For example, I do think I have a need to do something socially useful, and writing banking software is at least a useful task, so this is keeping me trapped here. I think I might need to consider how I can do useful things with other people outside of the employment framework.

@mythicalman30 - Thanks for sharing your story. It's always good to see examples of where people do turn things around and pursue something they are more interested in. I have considered going back to school for something like an Arts degree for the networking connections and the structure, even if I don't specifically need the degree.
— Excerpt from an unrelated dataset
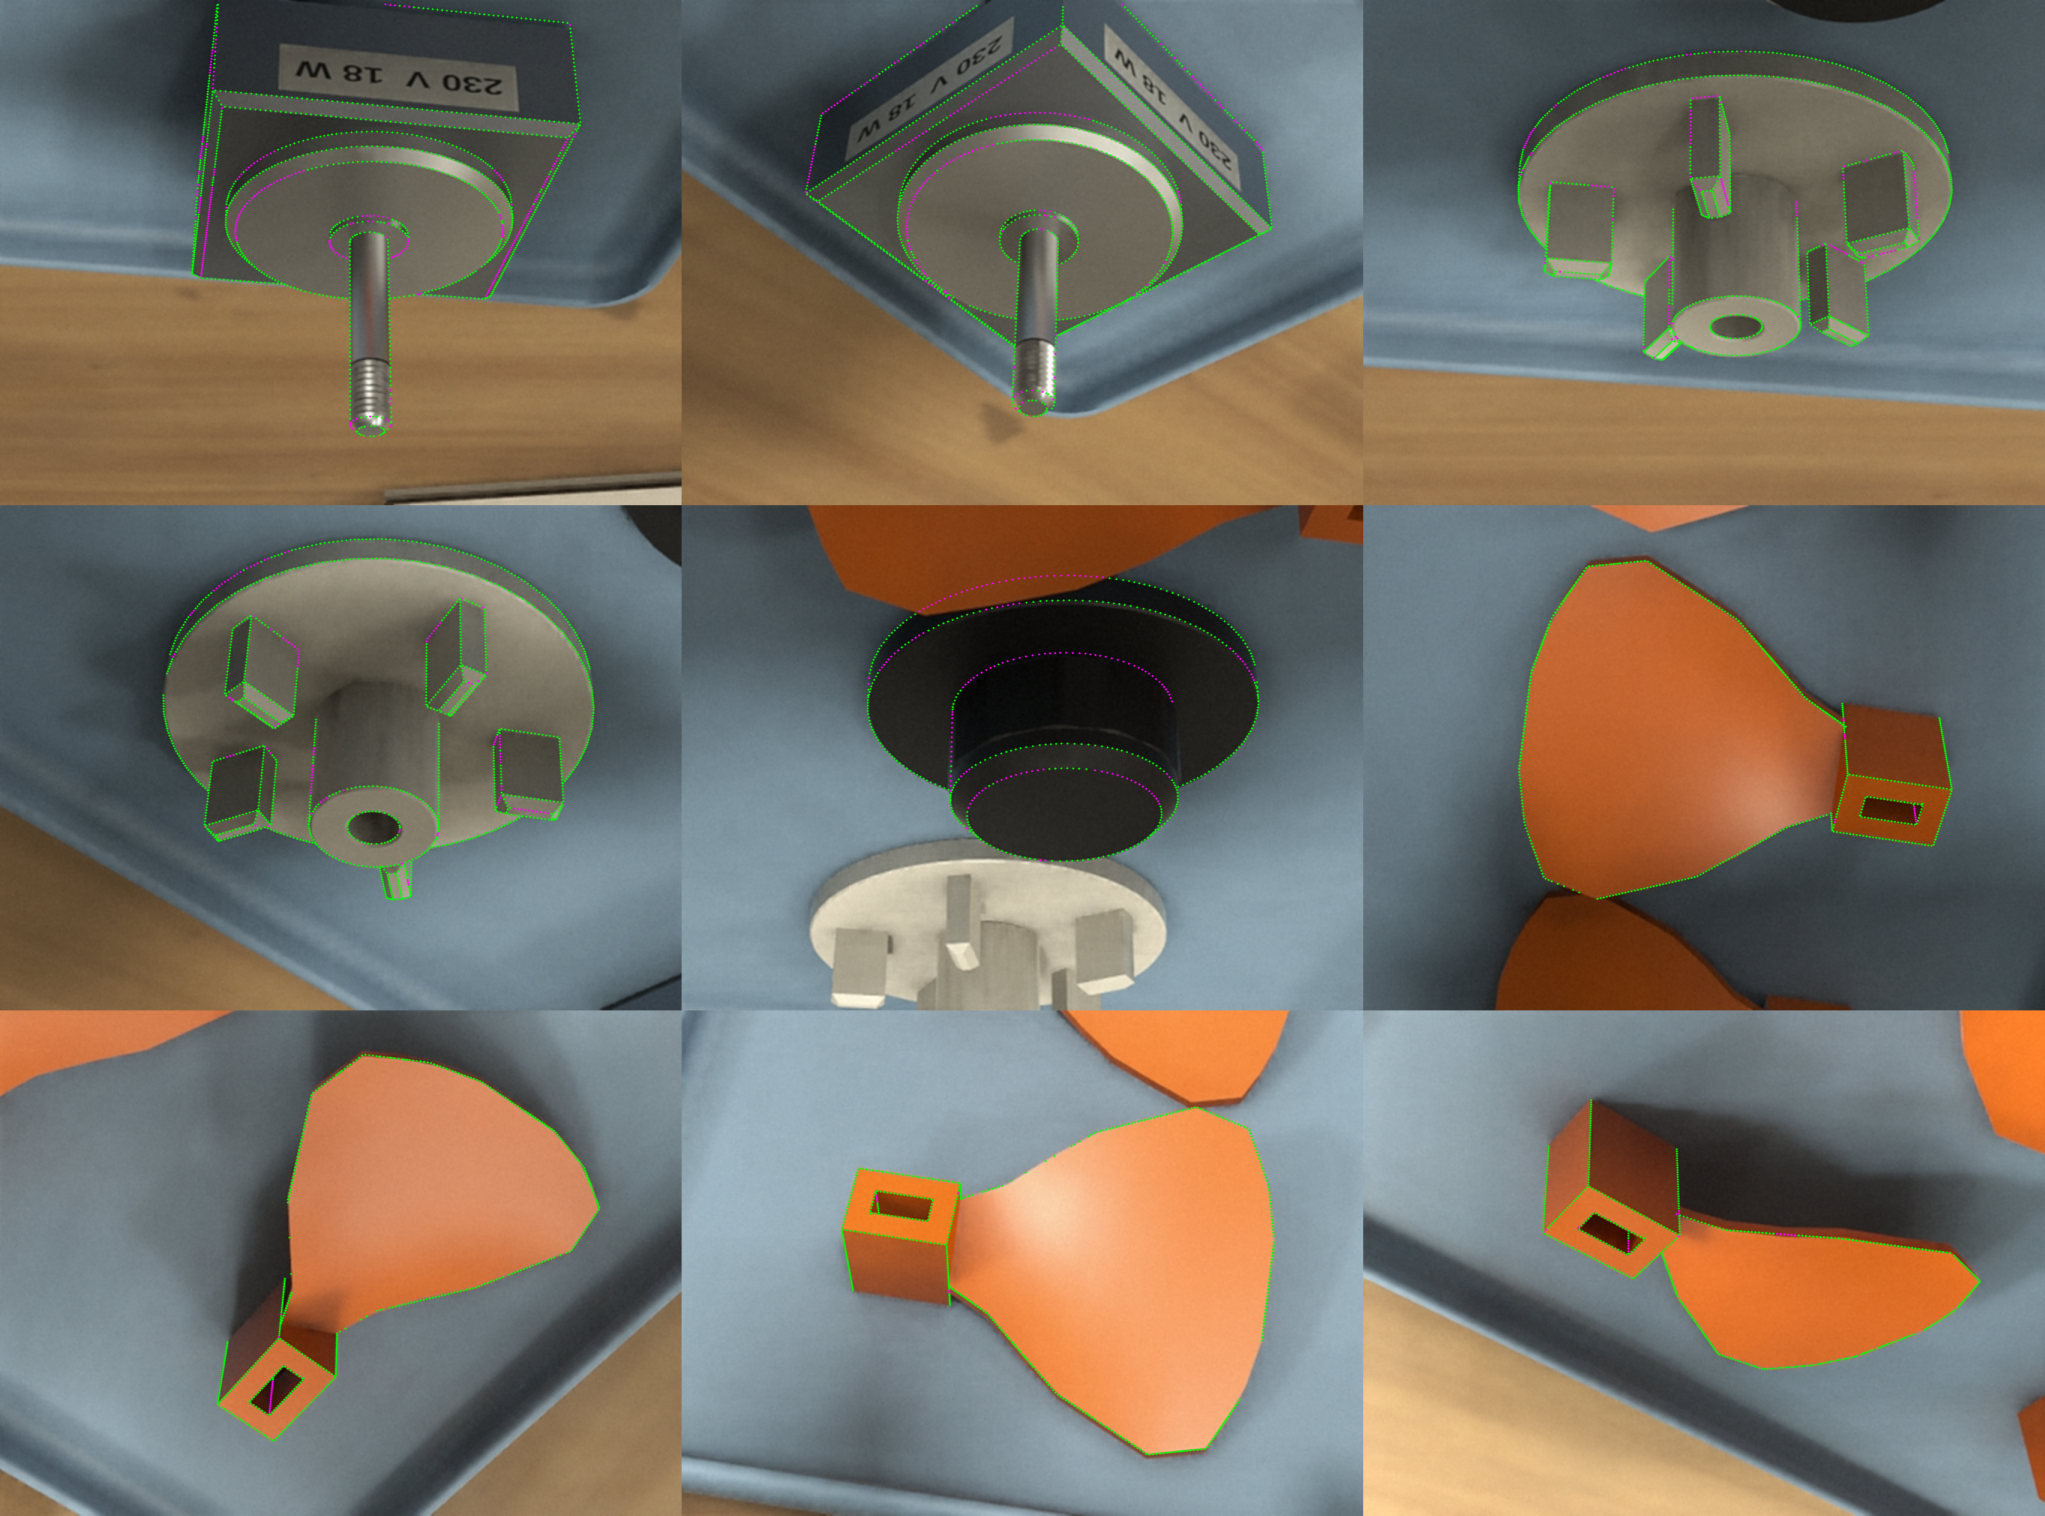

Wrt Brene Brown, I have tried to get into her work because she is suggested often, but she was way too crunchy for me to handle. Also as @ertyu mentions, she has this heavily pro-spiritual bias that does not work for me as an atheist and someone who has a lot of what the cool kids are calling religious trauma from aforementioned religious cult upbringing. Indeed, I was reading The Gift of Imperfection, and I was baffled as to how she is as enormously popular as she is because she seems to say exactly nothing at all. I found she wasn't a good fit for the more serious psychological demons I'm battling. ACT has been a better fit because it owns up to the premise that life is difficult right away, and that just clicks with me better.

@zbigi - It's definitely an American work culture problem, although I've found that tech jobs have increasingly enshittified since I started my career. When I started, it wasn't nearly as bad, and I'd go to lunch with coworkers, they'd send us to conferences on the company's dime, we'd have holiday parties, etc.

But the environment has gotten significantly worse in the past few years as companies enshittify. The place I last worked at was particularly horrible. The first two years I was there, it was okay, but we got a new Jack Welsch CEO who wanted to run the employees into the ground and offshore half the team. Really in retrospect, I should have seen the lay off coming sooner, because from day 1 this year the company was doing obvious things to try to make me quit (micromanagement, not giving me any useful work, constant criticism, etc).

And when they layoff did happen, I didn't just directly get laid off, they tried to put me on a PIP that was an obvious exit ticket and I just used my FU money to leave because fuck getting put on a PIP.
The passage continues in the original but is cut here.